A carbon star is a class of stars with a high carbon to hydrogen ratio, and a relatively low temperature (2000 – 3000k). They are a rare and beautiful class of red giant stars unusually rich in carbon. As a star ages, and it depletes its’ store of hydrogen, it can begin to burn helium into carbon and become a giant star. These carbon compounds absorb most of the stars’ blue light, thus appearing red.
All carbon stars are variable stars, with semi-regular or irregular periods. This is an indication of the stars’ internal instability.
The final evolutionary stage of most stars before they die is the Asymptotic Giant Branch. The star brightens and cools similar to a red giant, but with greater luminosity. These stars expel much of their carbon-rich envelopes as a wind. These envelopes will eventually mix with the surrounding environment; so that much of the carbon throughout the Milky Way comes from mass-losing carbon stars.
Carbon stars are currently known as “C” stars. They used to be split into two series: N (equal to “M” class) and R (equal to “K” class). “N” stars are older than “R” stars.
Each star classification has a number assigned to it, and it points toward the lower temperature. “0” is on the hotter end, “9” is at the cooler end. For example, a star with a rating of “G0” would be around 6000k while a “B9” would be around 10000k.

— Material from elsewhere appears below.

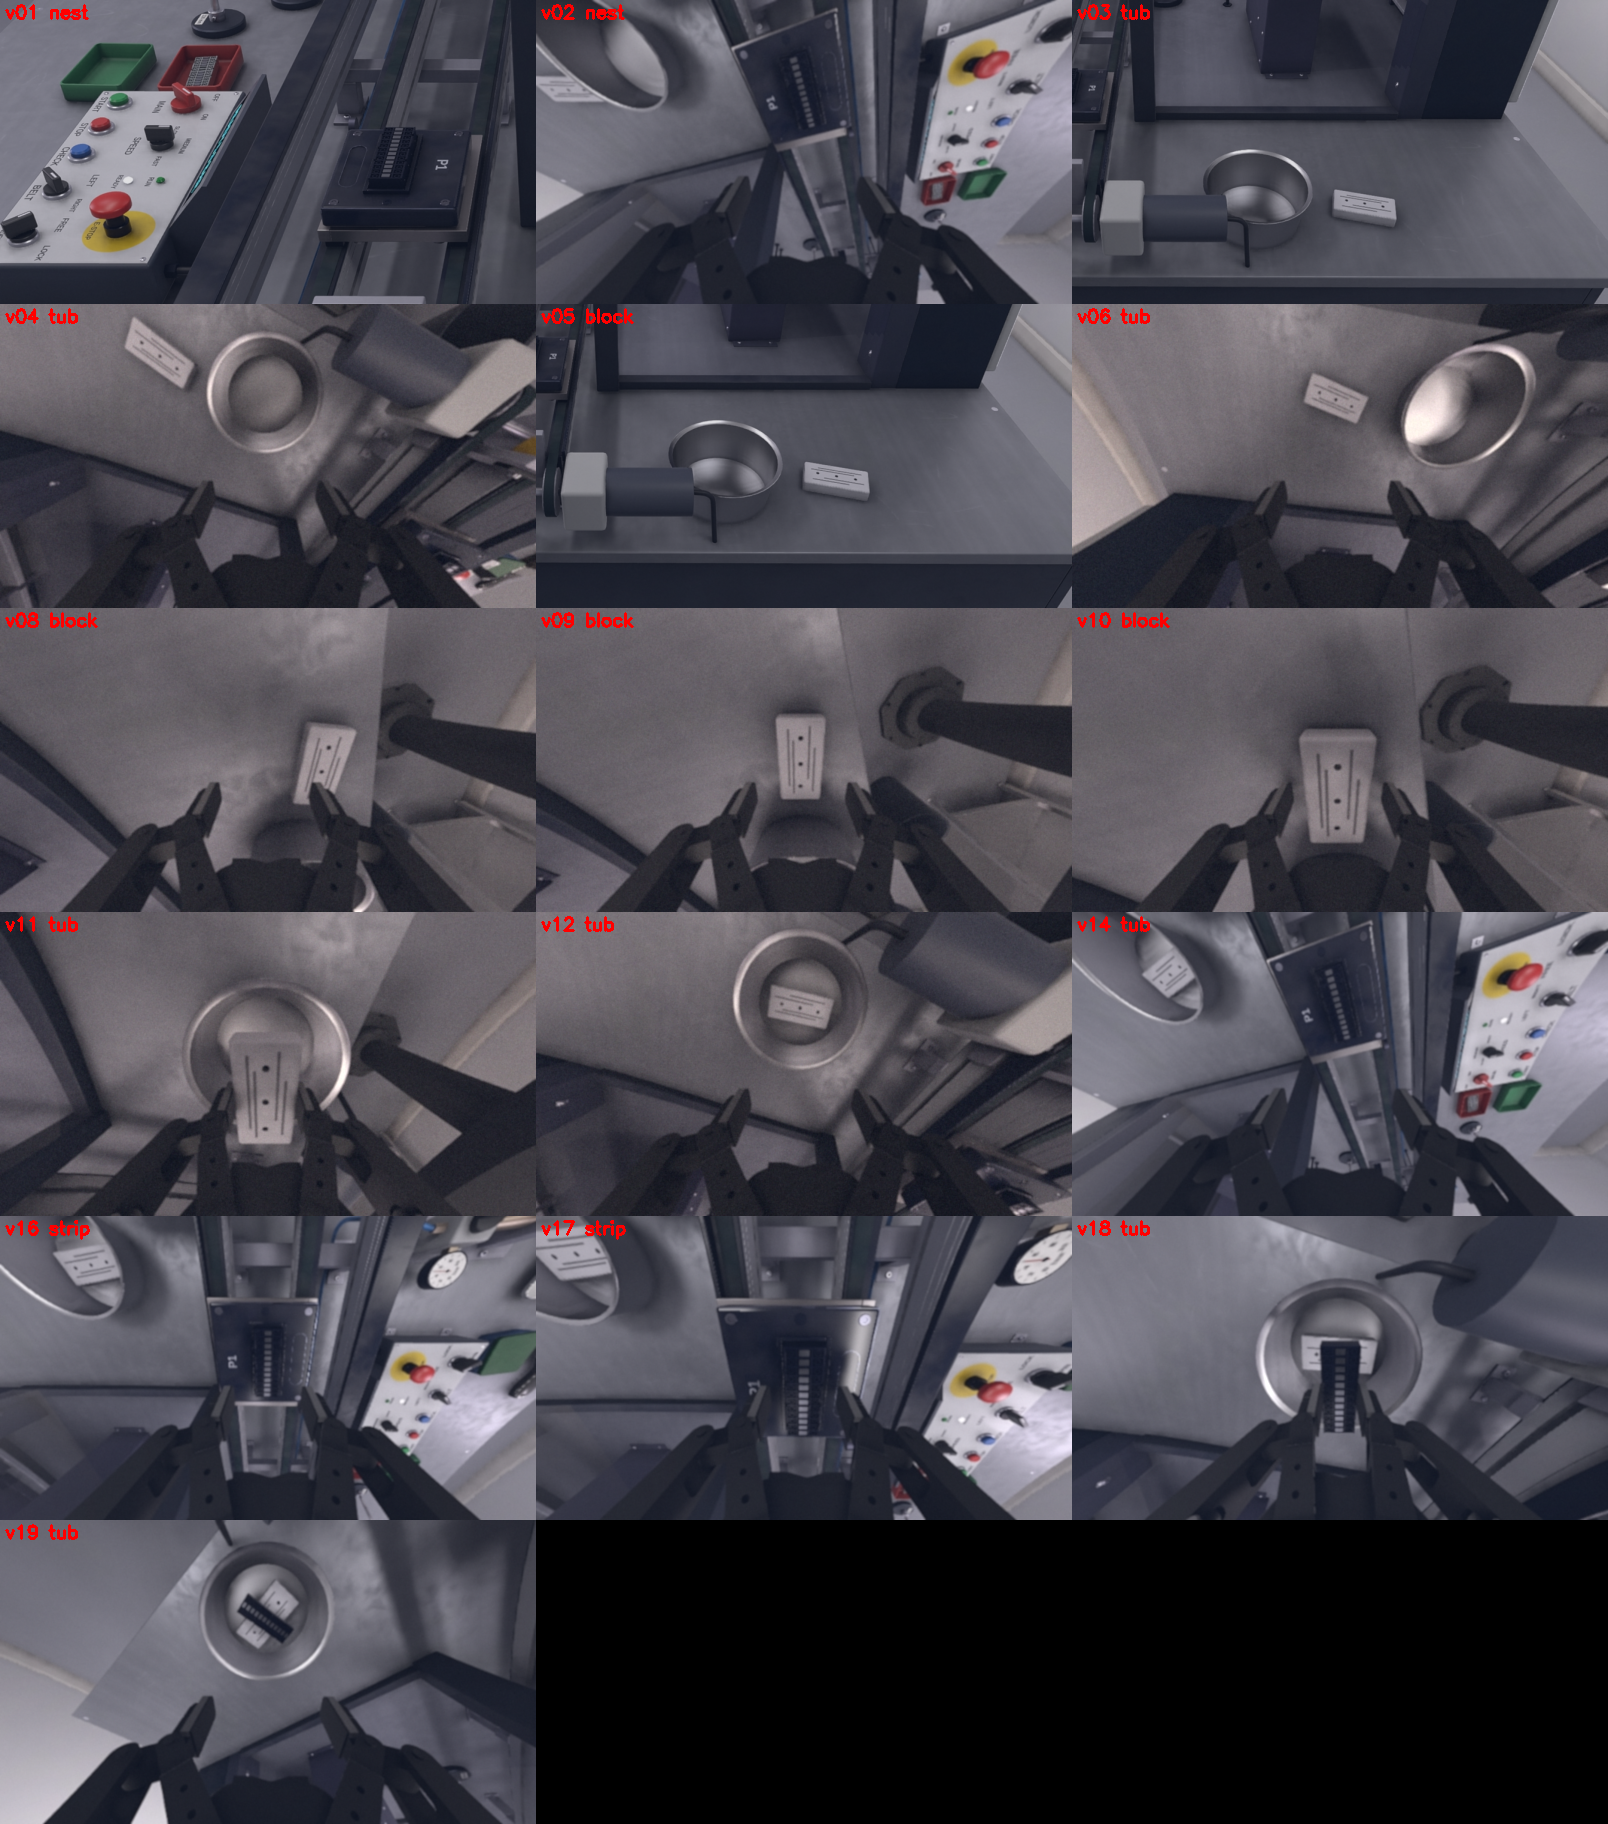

Carbon stars generally have two numbers assigned to them. The first number applies to temperature and the second number indicates the strength of its’ carbon bands on a scale of 1 - 5. The higher this number, the more reddish the appearance.
Most lists of carbon stars will classify a carbon star in the Morgan-Keenan C System, which lists BOTH temperature and carbon abundance. Some lists still utilize the older Harvard classification. Other lists will incorporate both the Harvard classification and the Morgan-Keenan C system.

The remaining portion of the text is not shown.